The invention is not limited to those diagrams or to the corresponding descriptions. For example, flow need not move through each illustrated box or state, or in exactly the same order as illustrated and described.

Meanings of technical and scientific terms used herein are to be commonly understood as by one of ordinary skill in the art to which the invention belongs, unless otherwise defined.

While the invention has been described with respect to a limited number of embodiments, these should not be construed as limitations on the scope of the invention, but rather as exemplifications of some of the preferred embodiments. Other possible variations, modifications, and applications are also within the scope of the invention.

Claims

1. A dental implant (100) comprising:

an outer thread (110) that is serrated to have saw-teeth (115), each saw-tooth (115) having a vertical inclination (111, β1) in a proximal-distal direction, an extent (h1) in a radial direction in respect to an axis (91) of the implant (100), and a horizontal inclination (112, α1) tangential to a radius (r1) extending from the axis (91) of the implant (100), and at least one body thread (120) on a body (90) of the implant (100) that winds parallel to the outer thread (110).

2. The dental implant of claim 1,

wherein the at least one body thread (120) is serrated to have saw-teeth (125), each saw-tooth (125) having a vertical inclination (121, β2) in a proximal-distal direction, an extent (h2) in a radial direction in respect to the axis (91) of the implant (100), and a horizontal inclination (122, α2) tangential to a radius (r2) extending from the axis (91) of the implant (100), and

wherein the horizontal inclination (122) of the saw-teeth of the at least one body thread (120) is in an opposite direction in respect to the saw-teeth of the horizontal inclination (112) of the outer thread (110).

3. The dental implant of claim 2, wherein the vertical inclination (121, β2) of the saw-teeth (125) of the body thread is substantially 0°.

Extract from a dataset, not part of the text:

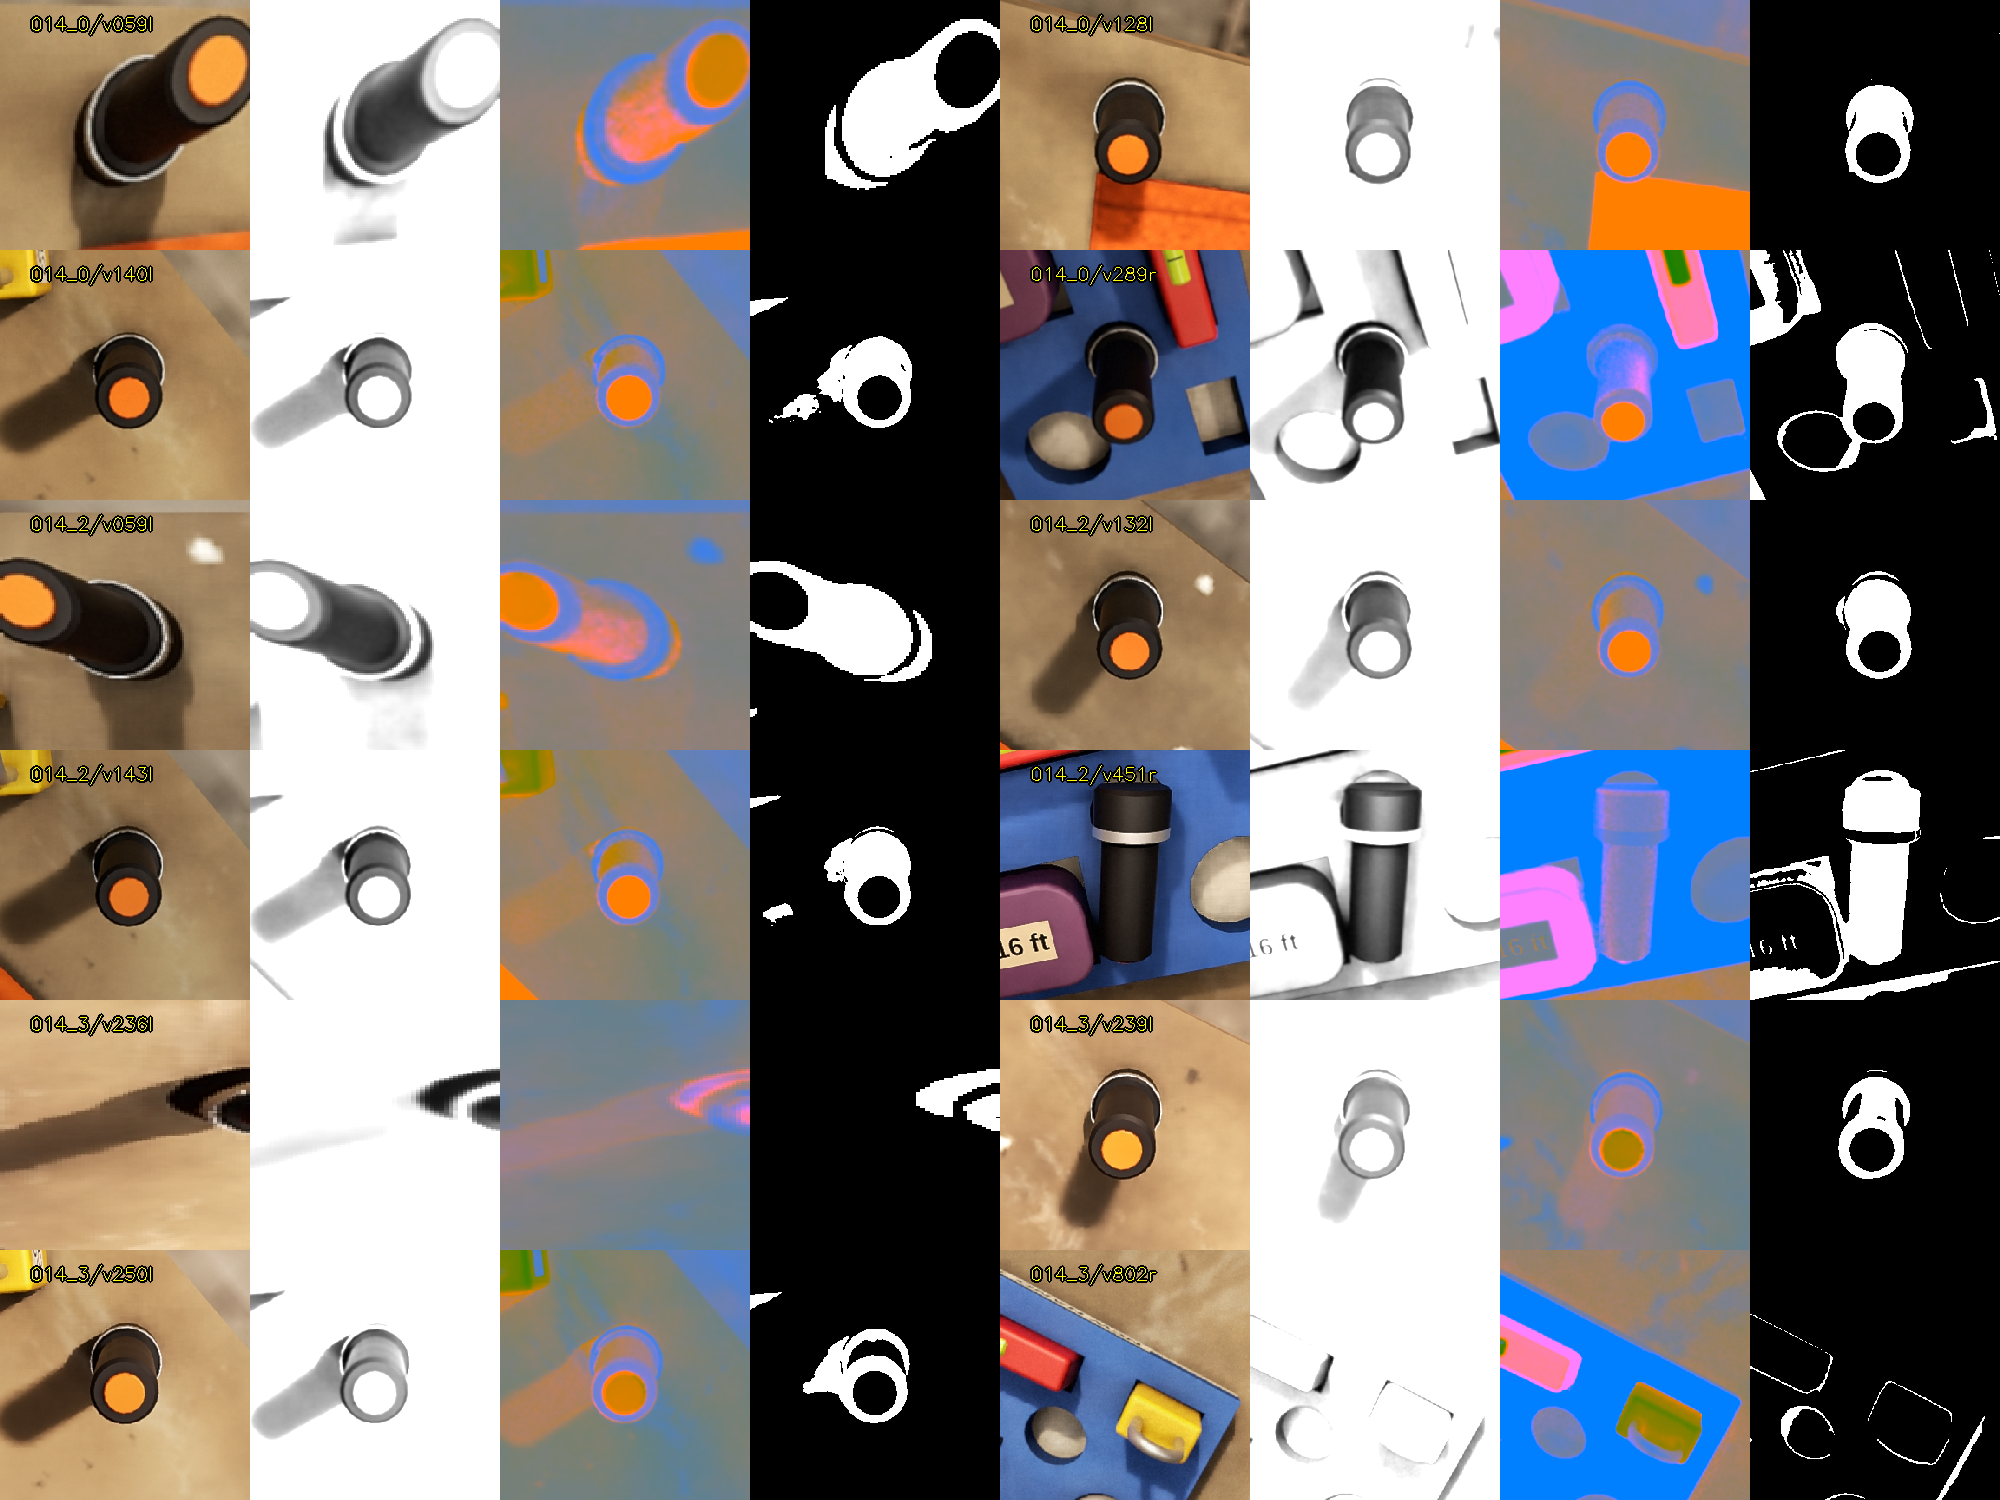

4. The dental implant of claim 2, wherein the horizontal inclination (122, α2) of the saw-teeth (125) of the body thread is between 0° and 5° counterclockwise from the radius (r2).

5. The dental implant of claim 2, wherein the horizontal inclination (112, α1) of the saw-teeth (115) of the outer thread is clockwise from the radius (r1) and the horizontal inclination (122, α2) of the saw-teeth (125) of the body thread counterclockwise to the radius (r2).

6. The dental implant of claim 1, wherein the implant (100) is produced by laser sintering.

7. The dental implant of claim 1, wherein the vertical inclination (111, β1) of the saw-teeth (115) of the outer thread is between 0° and 10° distad.

8. The dental implant of claim 1, wherein the horizontal inclination (112, α1) of the saw-teeth (115) of the outer thread is between 0° and 10° clockwise from the radius (r1).

9. The dental implant of claim 1, wherein the extent (h1) of the saw-teeth (115) of the outer thread is between 0.4 and 1 mm

10. The dental implant of claim 1, further comprising a proximal cutting edge.

11. The dental implant of claim 10, wherein the cutting edge is a continuation of the serrated outer thread.

12. A method comprising

serrating an outer thread of an implant to have saw-teeth at the direction of screwing the implant,

directing the saw-teeth of the outer thread in a distal direction,

profiling the saw-teeth of the outer thread to be distally steep and proximally gradual,

producing at least one body thread on the outer face of the implant, and

profiling proximal saw-teeth of the outer thread to be proximally steep and distally gradual.

13. The method of claim 12, further comprising serrating the internal threads at an opposite direction to the serration of the outer thread, and

14. The method of claim 12, further comprising directing proximal saw-teeth of the outer thread in a proximal direction.

15. The method of claim 12, carried out by laser sintering.

16. The method of claim 12, wherein the saw-teeth of the outer thread are directed clockwise and the saw-teeth of the body thread are directed counterclockwise.

17. The method of claim 12, further comprising producing the dental implant to have a proximal cutting edge.